Rugby sevens is one of the three forms of rugby, alongside rugby union - as seen in the Rugby World Cup - and the less common rugby league. Sevens is a scaled-down form of rugby union and is played on the same size field, but with much faster gameplay.

Rugby sevens has teams of seven players playing in seven-minute halves, rather than 15 players playing 40-minute halves. After the first half, the teams are given a one-minute break before heading straight back onto the field again.

Tries, conversions and penalties are scored in the same way as rugby union, and, like every other form of the game, sevens is a full-contact sport.

Aspiring Olympian Kim was born in 1991 to an American father and a Korean mother. Any physical advantage is crucial in rugby, and Kim certainly has an edge as he stands at 1.95 meters (6 feet, 5 inches) - not surprising considering his father is 1.83 meters tall and his mother is 1.75 meters tall.

Kim’s mother, Kim Dong-soo, used to be a famous model back in the 1980s and is now a professor at Dongduk Women’s University. His father used to play football for Dartmouth College. Due to his father’s work, Kim grew up in Seoul and in Tokyo until he was 12.

Kim’s strongest childhood memory about Korea is the Korea-Japan World Cup back in 2002. At the time, Kim was only 11 and was a little kid who played football at FC Chaboom Fussball Club. When Kim watched Korean football, he said he would get so excited that he would just jump around.

He only started playing rugby in the ninth grade, when he started studying abroad in Canada in 2006. As he showed great potential the moment he started the sport, Kim was added to the USA U-17 national team in 2008.

“At the time, I was 1.85 meters tall,” Kim said. “I had the perfect physique for rugby. Since rugby had similar moves to football like dribbling and kicking, it was easier for me to adjust.”

Following his impressive high school career, Kim continued the sport in the United States by playing for the University of California, Berkeley. However, as there wasn’t much infrastructure for professional rugby in the United States, Kim called it quits and headed to Shanghai in 2014 to work at a sports management company.

But his life in an office didn’t last very long.

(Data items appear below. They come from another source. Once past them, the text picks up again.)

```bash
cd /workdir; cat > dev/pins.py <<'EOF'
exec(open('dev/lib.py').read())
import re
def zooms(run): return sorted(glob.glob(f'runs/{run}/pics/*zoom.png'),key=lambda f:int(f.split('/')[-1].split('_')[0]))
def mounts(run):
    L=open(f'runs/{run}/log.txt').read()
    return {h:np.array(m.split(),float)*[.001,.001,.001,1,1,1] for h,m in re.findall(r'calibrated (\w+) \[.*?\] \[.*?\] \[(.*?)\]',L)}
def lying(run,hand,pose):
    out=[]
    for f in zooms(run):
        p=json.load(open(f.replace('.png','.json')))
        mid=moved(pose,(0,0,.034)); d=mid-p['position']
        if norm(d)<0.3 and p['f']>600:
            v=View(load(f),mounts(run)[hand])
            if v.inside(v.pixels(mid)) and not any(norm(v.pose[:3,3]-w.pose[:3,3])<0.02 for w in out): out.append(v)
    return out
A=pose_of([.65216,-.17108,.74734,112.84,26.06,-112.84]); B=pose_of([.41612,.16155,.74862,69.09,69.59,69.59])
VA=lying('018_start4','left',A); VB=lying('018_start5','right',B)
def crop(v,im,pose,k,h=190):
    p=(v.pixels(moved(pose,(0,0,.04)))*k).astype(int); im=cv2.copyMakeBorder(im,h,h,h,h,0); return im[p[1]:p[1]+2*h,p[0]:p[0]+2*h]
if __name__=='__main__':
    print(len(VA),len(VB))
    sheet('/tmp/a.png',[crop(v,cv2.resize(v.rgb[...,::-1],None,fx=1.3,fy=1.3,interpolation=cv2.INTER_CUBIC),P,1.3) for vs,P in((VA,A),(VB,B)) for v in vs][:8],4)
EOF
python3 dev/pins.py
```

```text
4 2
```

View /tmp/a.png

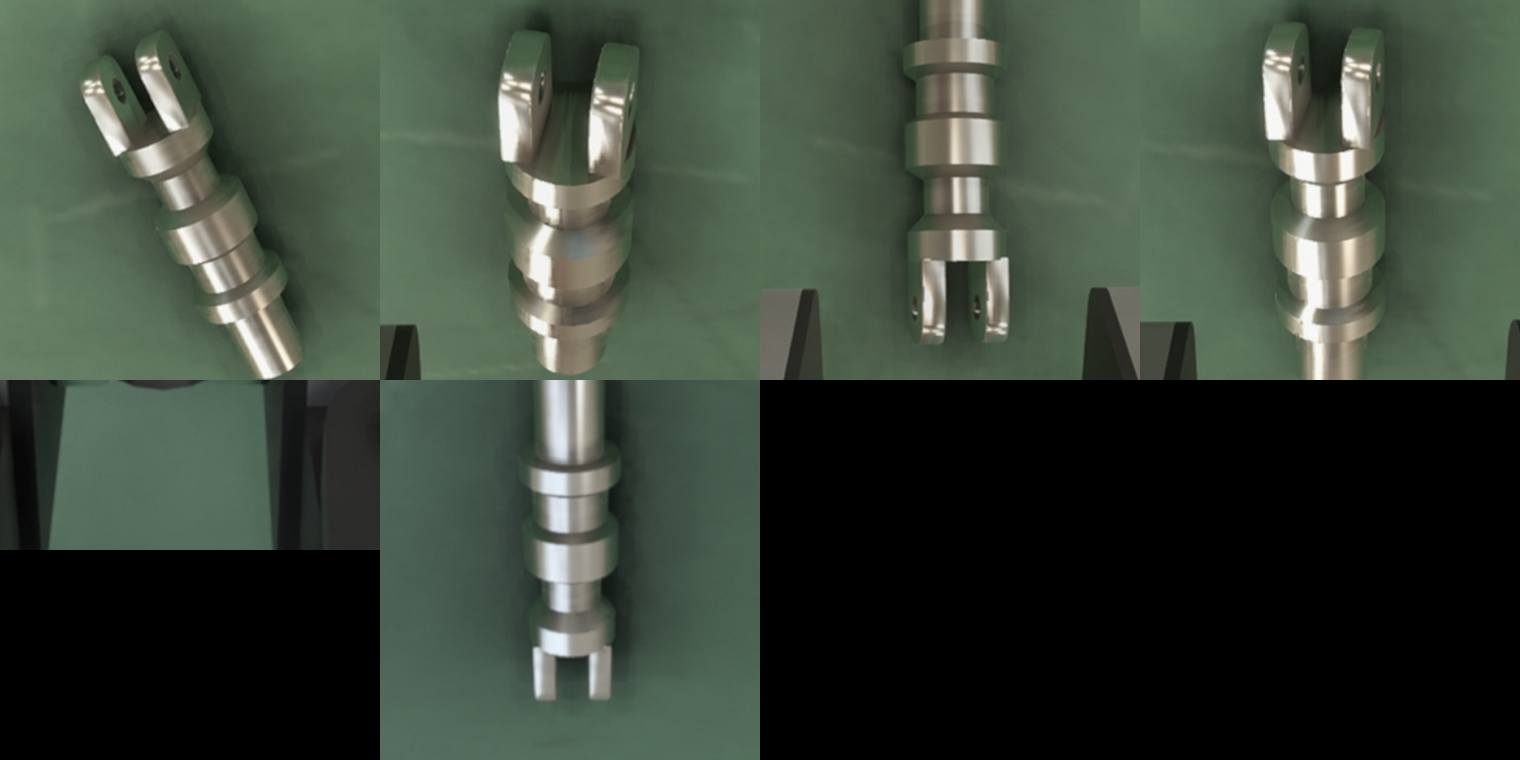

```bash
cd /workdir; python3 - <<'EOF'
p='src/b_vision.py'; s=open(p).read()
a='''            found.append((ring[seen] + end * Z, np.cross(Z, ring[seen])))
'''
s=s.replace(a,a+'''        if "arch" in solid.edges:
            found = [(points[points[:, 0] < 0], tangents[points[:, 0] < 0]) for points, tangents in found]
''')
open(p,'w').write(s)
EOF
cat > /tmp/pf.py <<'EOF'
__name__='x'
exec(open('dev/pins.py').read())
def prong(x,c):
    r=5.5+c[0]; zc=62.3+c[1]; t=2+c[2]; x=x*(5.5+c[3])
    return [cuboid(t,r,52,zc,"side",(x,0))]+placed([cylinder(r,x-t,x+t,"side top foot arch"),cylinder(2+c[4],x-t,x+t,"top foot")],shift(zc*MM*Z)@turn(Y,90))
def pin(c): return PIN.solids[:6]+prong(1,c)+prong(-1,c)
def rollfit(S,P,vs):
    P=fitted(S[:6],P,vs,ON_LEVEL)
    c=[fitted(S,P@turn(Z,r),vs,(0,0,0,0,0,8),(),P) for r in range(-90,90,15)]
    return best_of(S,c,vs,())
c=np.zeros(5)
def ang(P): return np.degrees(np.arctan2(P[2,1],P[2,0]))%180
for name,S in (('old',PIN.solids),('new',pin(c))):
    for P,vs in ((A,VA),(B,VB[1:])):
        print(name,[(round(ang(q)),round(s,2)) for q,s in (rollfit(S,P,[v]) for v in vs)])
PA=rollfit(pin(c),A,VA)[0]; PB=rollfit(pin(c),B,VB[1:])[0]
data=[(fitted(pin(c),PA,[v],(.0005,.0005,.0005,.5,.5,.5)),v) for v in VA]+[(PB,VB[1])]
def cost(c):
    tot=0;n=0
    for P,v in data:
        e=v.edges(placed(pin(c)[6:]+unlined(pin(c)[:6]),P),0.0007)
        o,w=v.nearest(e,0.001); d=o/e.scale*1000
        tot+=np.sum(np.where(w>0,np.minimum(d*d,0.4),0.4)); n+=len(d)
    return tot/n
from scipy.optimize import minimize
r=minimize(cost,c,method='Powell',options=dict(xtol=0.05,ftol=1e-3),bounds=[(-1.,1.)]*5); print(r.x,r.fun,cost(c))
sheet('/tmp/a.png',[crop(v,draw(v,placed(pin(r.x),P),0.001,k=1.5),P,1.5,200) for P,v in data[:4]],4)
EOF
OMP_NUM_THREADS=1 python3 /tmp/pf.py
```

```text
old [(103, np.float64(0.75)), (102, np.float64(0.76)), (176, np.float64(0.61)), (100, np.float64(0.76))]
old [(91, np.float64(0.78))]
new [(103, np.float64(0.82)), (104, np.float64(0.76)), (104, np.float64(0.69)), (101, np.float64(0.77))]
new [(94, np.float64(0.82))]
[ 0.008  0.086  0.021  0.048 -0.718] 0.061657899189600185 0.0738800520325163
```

Kim’s passion for rugby was quickly reawakened when the Hong Kong Rugby Union offered him naturalization in 2015. As Kim dominated the rugby club league in Shanghai, he received a call from the Hong Kong Rugby Union, and after some thought, he decided to give it another try.

Instead of playing for Hong Kong, Kim called the Korea Rugby Union.

“If I were to be on the national team, I wanted to play in my mother’s country,” Kim said. “So I called the [Korea Rugby] Union.”

After getting through all the tests, Kim finally earned his spot onto the Korean men’s rugby team. In rugby, a player can represent Korea if one of his parents or grandparents holds that country’s nationality. But to compete at the Olympics or the Asian Games, the player must naturalize.

While Kim very quickly fit into the national team, he struggled to adapt to living in Korea, where he is considered a foreigner.

As a result, there were times when he regretted his decision to come to Korea, but focusing on the Olympics helped him stick with the team. In August 2017, Kim finally earned his Korean citizenship through special naturalization.

“Now, I’m really Korean,” Kim said. “I proudly tell people that Jamsil [southern Seoul] is my hometown.”

In addition to earning his Korean citizenship, Kim is now the sub-captain on the national team.

Although Korea is far from being considered a threat at the Tokyo Olympics, Kim and the team are hoping for a miracle just like the 2002 football World Cup, when Korea advanced to the semifinals.

“Looking back at the 2002 football World Cup, nobody in the world expected that,” Kim said. “There’s no law that says we cannot make such a miracle happen in Tokyo. We’ll make real trouble at the Olympics.”